As we’ve discussed elsewhere this season the Cold War was getting pretty hot in the 80s. Popular culture was preoccupied with the fear of increased belligerence between the US and the USSR, still smarting from the embarrassment of the Iran hostage crisis, and increasingly concerned (again) about nuclear war. So what would happen if Reagan’s rhetoric proved to be true? What if the Evil Empire really was an existential threat and America had to defend itself.
Well, this is where the teenagers come in. In the broader media landscape, the question was being asked: Could these post-Vietnam teenagers hack the reality of conflict like their dads and granddads had to? So, today we’ll be looking at two films about teenagers as soldiers – Taps, released in 1981, and Red Dawn, released in 1984. In both cases, what we see is a conversation about American military culture, whether it can still be counted on when times get tough. And if it can’t, if America’s youth reject it, is that a good thing or a bad thing?
The first lie is that the US in the 1980s had put the shame and disappointment of Vietnam, Watergate, the oil embargo, a recession, etc, etc. behind them and Americans were brimming with confidence and arrogance. Basically, what we want to stress is that events have a long half-life. Their legacies live on much longer than we might think.
The second lie is that an era – any era – is defined by a single dominant cultural framework: the zeitgeist is militaristic or it’s anti-war, the people are either self-sacrificing or conspicuously consuming. There are so many books about Hollywood’s muscular masculinity in the 80s, Reganism on steroids evidenced by Stallone, Schwarzeneggar, the usual suspects. It wasn’t that simple. We hope that through the movies we choose, we’re showing our listeners how popular culture is precisely where conflicting and opposing camps hash out competing ideas about what a society should value.

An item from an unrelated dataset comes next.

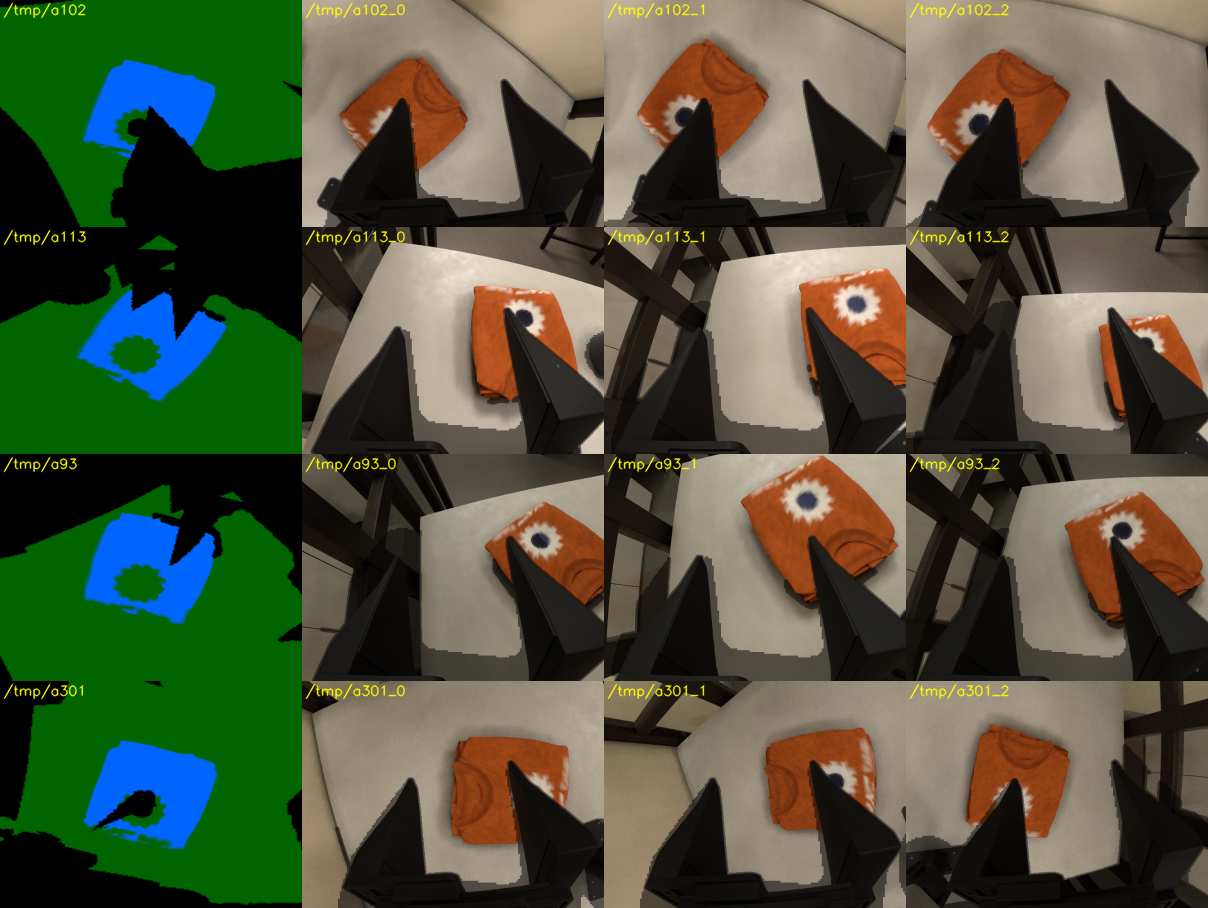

Let’s provide some high politics context for the teen culture movies we’re going to be focused on for these episodes. In the early 1980s, the USSR was hemorrhaging money on the ill-fated war in Afghanistan. The Solidarity movement in Poland was (embarrassingly) pitting union workers against a regime that was supposedly all about the welfare of the proletariat. Shortages across eastern Europe were common knowledge. Things were not looking good for the USSR.
In the West, on the other hand, the severe economic downturn of the 1970s – when the term ‘stagflation’ was coined – was coming to an end, but it took time. In the summer of 1980, inflation in the US was at 14.5 percent, and unemployment was at 7.5 percent. The combined inflation and stagnation numbers came to be known as the ‘misery index’ and it was at its highest point – 20.5 – in 1980. But in the 1980 presidential campaign Ronald Reagan promised he could turn all that around. It took years to get inflation under control, and the US fell into another steep recession in 1980-81. But Reagan implemented a combination of radical tax cuts and increased government spending in his first term. So Americans felt that the crisis was lifting even though the new found sense of affluence was really just being paid for by adding to the deficit.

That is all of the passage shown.